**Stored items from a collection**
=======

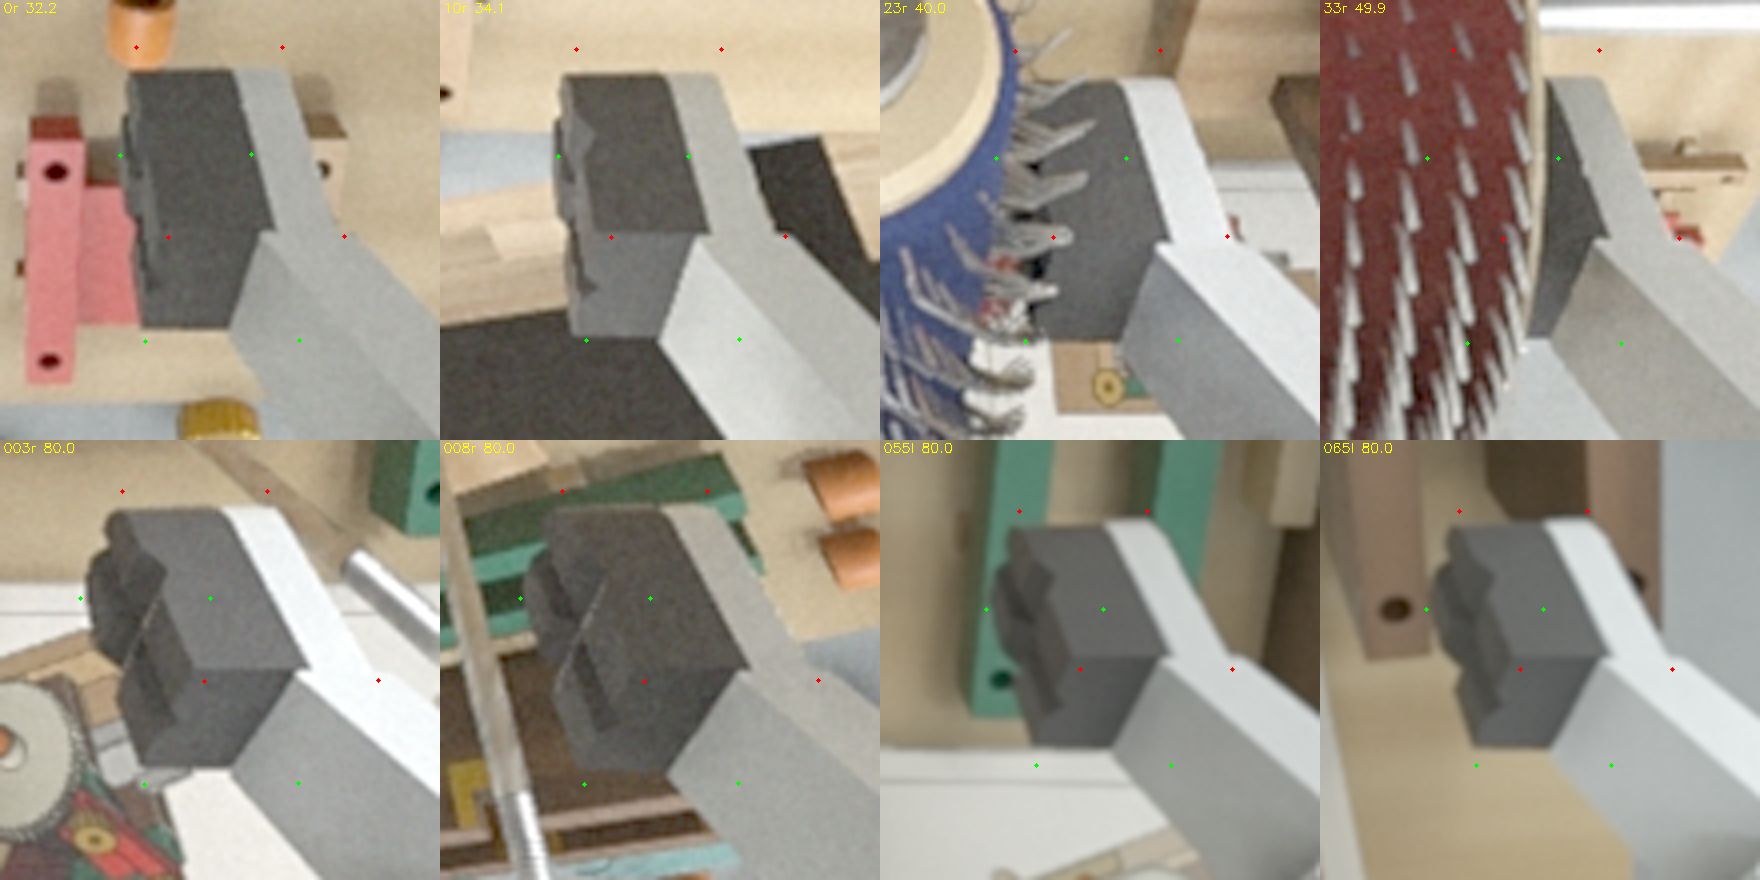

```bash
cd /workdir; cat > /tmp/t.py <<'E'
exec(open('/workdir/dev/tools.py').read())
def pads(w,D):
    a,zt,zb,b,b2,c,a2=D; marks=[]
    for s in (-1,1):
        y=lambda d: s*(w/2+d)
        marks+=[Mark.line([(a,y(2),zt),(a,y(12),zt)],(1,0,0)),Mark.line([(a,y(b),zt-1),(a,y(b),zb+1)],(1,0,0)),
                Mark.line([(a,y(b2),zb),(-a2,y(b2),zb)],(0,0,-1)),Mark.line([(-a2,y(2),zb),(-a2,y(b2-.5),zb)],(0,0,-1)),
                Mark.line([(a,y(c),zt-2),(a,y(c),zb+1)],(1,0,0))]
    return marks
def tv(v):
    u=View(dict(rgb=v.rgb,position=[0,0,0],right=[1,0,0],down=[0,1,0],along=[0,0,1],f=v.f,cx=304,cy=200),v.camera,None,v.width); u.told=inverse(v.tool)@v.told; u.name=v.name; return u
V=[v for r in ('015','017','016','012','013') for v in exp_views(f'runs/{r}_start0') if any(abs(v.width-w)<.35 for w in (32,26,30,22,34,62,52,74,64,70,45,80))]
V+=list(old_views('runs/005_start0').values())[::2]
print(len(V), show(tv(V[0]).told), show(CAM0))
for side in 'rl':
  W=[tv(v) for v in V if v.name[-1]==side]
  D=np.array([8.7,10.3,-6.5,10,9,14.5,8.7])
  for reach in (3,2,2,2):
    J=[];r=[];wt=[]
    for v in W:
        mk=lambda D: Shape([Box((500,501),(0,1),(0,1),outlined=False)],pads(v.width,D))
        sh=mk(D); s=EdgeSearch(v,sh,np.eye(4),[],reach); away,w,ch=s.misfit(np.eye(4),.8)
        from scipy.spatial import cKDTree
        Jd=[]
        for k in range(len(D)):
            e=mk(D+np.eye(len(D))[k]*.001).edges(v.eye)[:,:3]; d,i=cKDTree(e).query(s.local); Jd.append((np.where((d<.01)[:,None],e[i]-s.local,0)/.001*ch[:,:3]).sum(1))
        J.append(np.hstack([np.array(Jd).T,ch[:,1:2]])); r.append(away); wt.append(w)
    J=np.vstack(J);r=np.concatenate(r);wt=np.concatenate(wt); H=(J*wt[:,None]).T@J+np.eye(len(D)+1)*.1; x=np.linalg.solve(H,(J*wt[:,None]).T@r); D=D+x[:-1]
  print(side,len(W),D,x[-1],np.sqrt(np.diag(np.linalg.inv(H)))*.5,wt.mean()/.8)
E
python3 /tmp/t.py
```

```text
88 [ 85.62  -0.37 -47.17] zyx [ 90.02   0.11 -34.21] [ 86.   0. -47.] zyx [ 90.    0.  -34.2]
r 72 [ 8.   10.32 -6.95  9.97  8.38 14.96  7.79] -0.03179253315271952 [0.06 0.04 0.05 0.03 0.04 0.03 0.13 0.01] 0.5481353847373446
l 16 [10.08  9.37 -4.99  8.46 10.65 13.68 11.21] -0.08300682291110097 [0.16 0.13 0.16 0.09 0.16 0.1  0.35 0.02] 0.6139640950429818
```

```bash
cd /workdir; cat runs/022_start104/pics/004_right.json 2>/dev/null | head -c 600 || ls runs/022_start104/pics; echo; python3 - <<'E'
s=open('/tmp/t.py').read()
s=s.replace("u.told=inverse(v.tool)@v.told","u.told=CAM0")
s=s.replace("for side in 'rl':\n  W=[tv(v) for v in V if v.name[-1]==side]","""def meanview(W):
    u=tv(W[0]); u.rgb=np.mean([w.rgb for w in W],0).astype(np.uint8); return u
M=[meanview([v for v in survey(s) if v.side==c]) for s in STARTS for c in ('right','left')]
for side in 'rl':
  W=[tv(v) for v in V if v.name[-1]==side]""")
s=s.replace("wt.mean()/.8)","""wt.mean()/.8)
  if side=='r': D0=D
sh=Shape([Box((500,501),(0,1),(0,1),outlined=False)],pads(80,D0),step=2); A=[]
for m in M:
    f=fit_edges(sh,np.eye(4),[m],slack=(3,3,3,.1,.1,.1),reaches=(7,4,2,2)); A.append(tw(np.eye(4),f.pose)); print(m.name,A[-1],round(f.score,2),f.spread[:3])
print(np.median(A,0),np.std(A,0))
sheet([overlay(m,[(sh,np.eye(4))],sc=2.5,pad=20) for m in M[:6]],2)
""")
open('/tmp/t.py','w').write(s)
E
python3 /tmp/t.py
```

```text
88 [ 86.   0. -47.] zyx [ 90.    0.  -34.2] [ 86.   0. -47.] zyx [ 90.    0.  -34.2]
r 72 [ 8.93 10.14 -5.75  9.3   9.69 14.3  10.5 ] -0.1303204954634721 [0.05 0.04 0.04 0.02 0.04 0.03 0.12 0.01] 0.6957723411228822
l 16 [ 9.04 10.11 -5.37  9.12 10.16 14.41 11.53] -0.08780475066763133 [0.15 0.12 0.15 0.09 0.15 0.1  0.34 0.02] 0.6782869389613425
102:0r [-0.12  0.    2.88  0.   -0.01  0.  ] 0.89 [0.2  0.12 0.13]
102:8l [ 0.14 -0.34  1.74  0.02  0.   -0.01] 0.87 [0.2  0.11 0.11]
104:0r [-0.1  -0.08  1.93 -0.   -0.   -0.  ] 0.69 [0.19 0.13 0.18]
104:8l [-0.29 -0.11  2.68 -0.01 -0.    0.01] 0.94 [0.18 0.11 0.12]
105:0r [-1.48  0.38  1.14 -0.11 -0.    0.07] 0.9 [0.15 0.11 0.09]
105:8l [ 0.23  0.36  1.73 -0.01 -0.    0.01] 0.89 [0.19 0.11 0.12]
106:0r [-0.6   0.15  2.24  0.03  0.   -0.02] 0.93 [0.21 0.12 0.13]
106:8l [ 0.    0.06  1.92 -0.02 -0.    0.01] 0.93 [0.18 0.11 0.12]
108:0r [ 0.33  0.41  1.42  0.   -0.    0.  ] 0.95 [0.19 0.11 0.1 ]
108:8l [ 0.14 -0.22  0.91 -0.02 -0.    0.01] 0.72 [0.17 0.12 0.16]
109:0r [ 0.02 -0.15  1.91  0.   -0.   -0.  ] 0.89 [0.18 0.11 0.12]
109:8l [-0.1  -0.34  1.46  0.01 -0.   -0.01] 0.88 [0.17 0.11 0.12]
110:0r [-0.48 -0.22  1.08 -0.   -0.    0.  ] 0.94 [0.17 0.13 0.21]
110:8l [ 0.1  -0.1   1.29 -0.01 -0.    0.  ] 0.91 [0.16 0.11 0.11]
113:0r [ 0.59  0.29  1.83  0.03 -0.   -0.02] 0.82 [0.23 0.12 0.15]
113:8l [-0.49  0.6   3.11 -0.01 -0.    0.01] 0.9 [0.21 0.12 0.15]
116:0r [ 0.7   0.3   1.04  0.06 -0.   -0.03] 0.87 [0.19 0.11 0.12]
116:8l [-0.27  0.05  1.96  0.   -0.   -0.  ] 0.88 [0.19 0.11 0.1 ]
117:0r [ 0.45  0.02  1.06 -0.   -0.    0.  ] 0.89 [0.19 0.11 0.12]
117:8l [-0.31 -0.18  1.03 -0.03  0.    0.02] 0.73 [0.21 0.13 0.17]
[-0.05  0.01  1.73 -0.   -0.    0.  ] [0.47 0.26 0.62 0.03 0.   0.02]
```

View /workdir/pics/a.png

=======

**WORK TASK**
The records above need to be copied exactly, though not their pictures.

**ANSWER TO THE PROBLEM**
```bash
cd /workdir; cat > /tmp/t.py <<'E'
exec(open('/workdir/dev/tools.py').read())
def pads(w,D):
    a,zt,zb,b,b2,c,a2=D; marks=[]
    for s in (-1,1):
        y=lambda d: s*(w/2+d)
        marks+=[Mark.line([(a,y(2),zt),(a,y(12),zt)],(1,0,0)),Mark.line([(a,y(b),zt-1),(a,y(b),zb+1)],(1,0,0)),
                Mark.line([(a,y(b2),zb),(-a2,y(b2),zb)],(0,0,-1)),Mark.line([(-a2,y(2),zb),(-a2,y(b2-.5),zb)],(0,0,-1)),
                Mark.line([(a,y(c),zt-2),(a,y(c),zb+1)],(1,0,0))]
    return marks
def tv(v):
    u=View(dict(rgb=v.rgb,position=[0,0,0],right=[1,0,0],down=[0,1,0],along=[0,0,1],f=v.f,cx=304,cy=200),v.camera,None,v.width); u.told=inverse(v.tool)@v.told; u.name=v.name; return u
V=[v for r in ('015','017','016','012','013') for v in exp_views(f'runs/{r}_start0') if any(abs(v.width-w)<.35 for w in (32,26,30,22,34,62,52,74,64,70,45,80))]
V+=list(old_views('runs/005_start0').values())[::2]
print(len(V), show(tv(V[0]).told), show(CAM0))
for side in 'rl':
  W=[tv(v) for v in V if v.name[-1]==side]
  D=np.array([8.7,10.3,-6.5,10,9,14.5,8.7])
  for reach in (3,2,2,2):
    J=[];r=[];wt=[]
    for v in W:
        mk=lambda D: Shape([Box((500,501),(0,1),(0,1),outlined=False)],pads(v.width,D))
        sh=mk(D); s=EdgeSearch(v,sh,np.eye(4),[],reach); away,w,ch=s.misfit(np.eye(4),.8)
        from scipy.spatial import cKDTree
        Jd=[]
        for k in range(len(D)):
            e=mk(D+np.eye(len(D))[k]*.001).edges(v.eye)[:,:3]; d,i=cKDTree(e).query(s.local); Jd.append((np.where((d<.01)[:,None],e[i]-s.local,0)/.001*ch[:,:3]).sum(1))
        J.append(np.hstack([np.array(Jd).T,ch[:,1:2]])); r.append(away); wt.append(w)
    J=np.vstack(J);r=np.concatenate(r);wt=np.concatenate(wt); H=(J*wt[:,None]).T@J+np.eye(len(D)+1)*.1; x=np.linalg.solve(H,(J*wt[:,None]).T@r); D=D+x[:-1]
  print(side,len(W),D,x[-1],np.sqrt(np.diag(np.linalg.inv(H)))*.5,wt.mean()/.8)
E
python3 /tmp/t.py
```

```text
88 [ 85.62  -0.37 -47.17] zyx [ 90.02   0.11 -34.21] [ 86.   0. -47.] zyx [ 90.    0.  -34.2]
r 72 [ 8.   10.32 -6.95  9.97  8.38 14.96  7.79] -0.03179253315271952 [0.06 0.04 0.05 0.03 0.04 0.03 0.13 0.01] 0.5481353847373446
l 16 [10.08  9.37 -4.99  8.46 10.65 13.68 11.21] -0.08300682291110097 [0.16 0.13 0.16 0.09 0.16 0.1  0.35 0.02] 0.6139640950429818
```

```bash
cd /workdir; cat runs/022_start104/pics/004_right.json 2>/dev/null | head -c 600 || ls runs/022_start104/pics; echo; python3 - <<'E'
s=open('/tmp/t.py').read()
s=s.replace("u.told=inverse(v.tool)@v.told","u.told=CAM0")
s=s.replace("for side in 'rl':\n  W=[tv(v) for v in V if v.name[-1]==side]","""def meanview(W):
    u=tv(W[0]); u.rgb=np.mean([w.rgb for w in W],0).astype(np.uint8); return u
M=[meanview([v for v in survey(s) if v.side==c]) for s in STARTS for c in ('right','left')]
for side in 'rl':
  W=[tv(v) for v in V if v.name[-1]==side]""")
s=s.replace("wt.mean()/.8)","""wt.mean()/.8)
  if side=='r': D0=D
sh=Shape([Box((500,501),(0,1),(0,1),outlined=False)],pads(80,D0),step=2); A=[]
for m in M:
    f=fit_edges(sh,np.eye(4),[m],slack=(3,3,3,.1,.1,.1),reaches=(7,4,2,2)); A.append(tw(np.eye(4),f.pose)); print(m.name,A[-1],round(f.score,2),f.spread[:3])
print(np.median(A,0),np.std(A,0))
sheet([overlay(m,[(sh,np.eye(4))],sc=2.5,pad=20) for m in M[:6]],2)
""")
open('/tmp/t.py','w').write(s)
E
python3 /tmp/t.py
```

```text
88 [ 86.   0. -47.] zyx [ 90.    0.  -34.2] [ 86.   0. -47.] zyx [ 90.    0.  -34.2]
r 72 [ 8.93 10.14 -5.75  9.3   9.69 14.3  10.5 ] -0.1303204954634721 [0.05 0.04 0.04 0.02 0.04 0.03 0.12 0.01] 0.6957723411228822
l 16 [ 9.04 10.11 -5.37  9.12 10.16 14.41 11.53] -0.08780475066763133 [0.15 0.12 0.15 0.09 0.15 0.1  0.34 0.02] 0.6782869389613425
102:0r [-0.12  0.    2.88  0.   -0.01  0.  ] 0.89 [0.2  0.12 0.13]
102:8l [ 0.14 -0.34  1.74  0.02  0.   -0.01] 0.87 [0.2  0.11 0.11]
104:0r [-0.1  -0.08  1.93 -0.   -0.   -0.  ] 0.69 [0.19 0.13 0.18]
104:8l [-0.29 -0.11  2.68 -0.01 -0.    0.01] 0.94 [0.18 0.11 0.12]
105:0r [-1.48  0.38  1.14 -0.11 -0.    0.07] 0.9 [0.15 0.11 0.09]
105:8l [ 0.23  0.36  1.73 -0.01 -0.    0.01] 0.89 [0.19 0.11 0.12]
106:0r [-0.6   0.15  2.24  0.03  0.   -0.02] 0.93 [0.21 0.12 0.13]
106:8l [ 0.    0.06  1.92 -0.02 -0.    0.01] 0.93 [0.18 0.11 0.12]
108:0r [ 0.33  0.41  1.42  0.   -0.    0.  ] 0.95 [0.19 0.11 0.1 ]
108:8l [ 0.14 -0.22  0.91 -0.02 -0.    0.01] 0.72 [0.17 0.12 0.16]
109:0r [ 0.02 -0.15  1.91  0.   -0.   -0.  ] 0.89 [0.18 0.11 0.12]
109:8l [-0.1  -0.34  1.46  0.01 -0.   -0.01] 0.88 [0.17 0.11 0.12]
110:0r [-0.48 -0.22  1.08 -0.   -0.    0.  ] 0.94 [0.17 0.13 0.21]
110:8l [ 0.1  -0.1   1.29 -0.01 -0.    0.  ] 0.91 [0.16 0.11 0.11]
113:0r [ 0.59  0.29  1.83  0.03 -0.   -0.02] 0.82 [0.23 0.12 0.15]
113:8l [-0.49  0.6   3.11 -0.01 -0.    0.01] 0.9 [0.21 0.12 0.15]
116:0r [ 0.7   0.3   1.04  0.06 -0.   -0.03] 0.87 [0.19 0.11 0.12]
116:8l [-0.27  0.05  1.96  0.   -0.   -0.  ] 0.88 [0.19 0.11 0.1 ]
117:0r [ 0.45  0.02  1.06 -0.   -0.    0.  ] 0.89 [0.19 0.11 0.12]
117:8l [-0.31 -0.18  1.03 -0.03  0.    0.02] 0.73 [0.21 0.13 0.17]
[-0.05  0.01  1.73 -0.   -0.    0.  ] [0.47 0.26 0.62 0.03 0.   0.02]
```

View /workdir/pics/a.png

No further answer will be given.